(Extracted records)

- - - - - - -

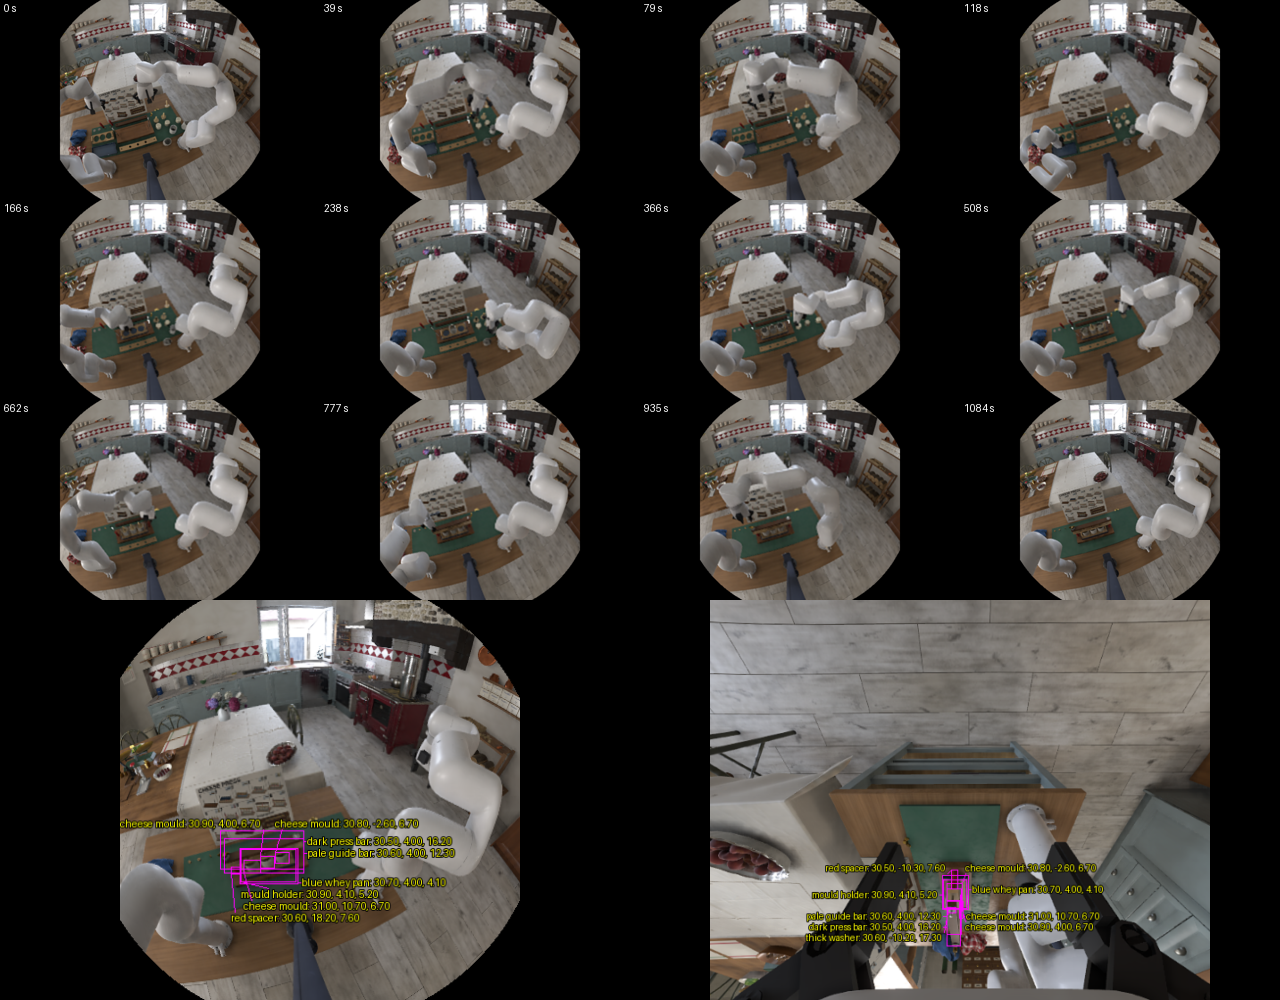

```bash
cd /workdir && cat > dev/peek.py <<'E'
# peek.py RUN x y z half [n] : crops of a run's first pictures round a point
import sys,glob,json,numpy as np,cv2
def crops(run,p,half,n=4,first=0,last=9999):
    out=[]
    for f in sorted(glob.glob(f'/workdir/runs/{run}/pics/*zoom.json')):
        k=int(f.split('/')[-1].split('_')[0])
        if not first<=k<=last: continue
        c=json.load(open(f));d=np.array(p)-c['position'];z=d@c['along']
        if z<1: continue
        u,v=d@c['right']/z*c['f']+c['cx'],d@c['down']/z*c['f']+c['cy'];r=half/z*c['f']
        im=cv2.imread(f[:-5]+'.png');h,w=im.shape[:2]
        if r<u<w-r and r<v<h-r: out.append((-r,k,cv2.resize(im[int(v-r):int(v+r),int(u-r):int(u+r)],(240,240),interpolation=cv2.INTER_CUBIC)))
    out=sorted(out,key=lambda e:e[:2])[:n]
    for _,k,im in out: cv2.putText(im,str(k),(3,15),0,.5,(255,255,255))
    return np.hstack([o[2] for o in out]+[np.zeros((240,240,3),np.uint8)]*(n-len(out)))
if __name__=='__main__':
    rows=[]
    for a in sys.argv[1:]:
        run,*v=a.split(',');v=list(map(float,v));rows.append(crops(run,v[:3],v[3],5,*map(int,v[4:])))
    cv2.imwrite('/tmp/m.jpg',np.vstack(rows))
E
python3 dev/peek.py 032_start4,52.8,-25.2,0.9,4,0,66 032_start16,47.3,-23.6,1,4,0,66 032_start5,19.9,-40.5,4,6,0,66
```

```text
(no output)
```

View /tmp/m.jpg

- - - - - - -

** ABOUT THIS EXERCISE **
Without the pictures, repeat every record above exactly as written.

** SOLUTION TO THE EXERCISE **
```bash
cd /workdir && cat > dev/peek.py <<'E'
# peek.py RUN x y z half [n] : crops of a run's first pictures round a point
import sys,glob,json,numpy as np,cv2
def crops(run,p,half,n=4,first=0,last=9999):
    out=[]
    for f in sorted(glob.glob(f'/workdir/runs/{run}/pics/*zoom.json')):
        k=int(f.split('/')[-1].split('_')[0])
        if not first<=k<=last: continue
        c=json.load(open(f));d=np.array(p)-c['position'];z=d@c['along']
        if z<1: continue
        u,v=d@c['right']/z*c['f']+c['cx'],d@c['down']/z*c['f']+c['cy'];r=half/z*c['f']
        im=cv2.imread(f[:-5]+'.png');h,w=im.shape[:2]
        if r<u<w-r and r<v<h-r: out.append((-r,k,cv2.resize(im[int(v-r):int(v+r),int(u-r):int(u+r)],(240,240),interpolation=cv2.INTER_CUBIC)))
    out=sorted(out,key=lambda e:e[:2])[:n]
    for _,k,im in out: cv2.putText(im,str(k),(3,15),0,.5,(255,255,255))
    return np.hstack([o[2] for o in out]+[np.zeros((240,240,3),np.uint8)]*(n-len(out)))
if __name__=='__main__':
    rows=[]
    for a in sys.argv[1:]:
        run,*v=a.split(',');v=list(map(float,v));rows.append(crops(run,v[:3],v[3],5,*map(int,v[4:])))
    cv2.imwrite('/tmp/m.jpg',np.vstack(rows))
E
python3 dev/peek.py 032_start4,52.8,-25.2,0.9,4,0,66 032_start16,47.3,-23.6,1,4,0,66 032_start5,19.9,-40.5,4,6,0,66
```

```text
(no output)
```

View /tmp/m.jpg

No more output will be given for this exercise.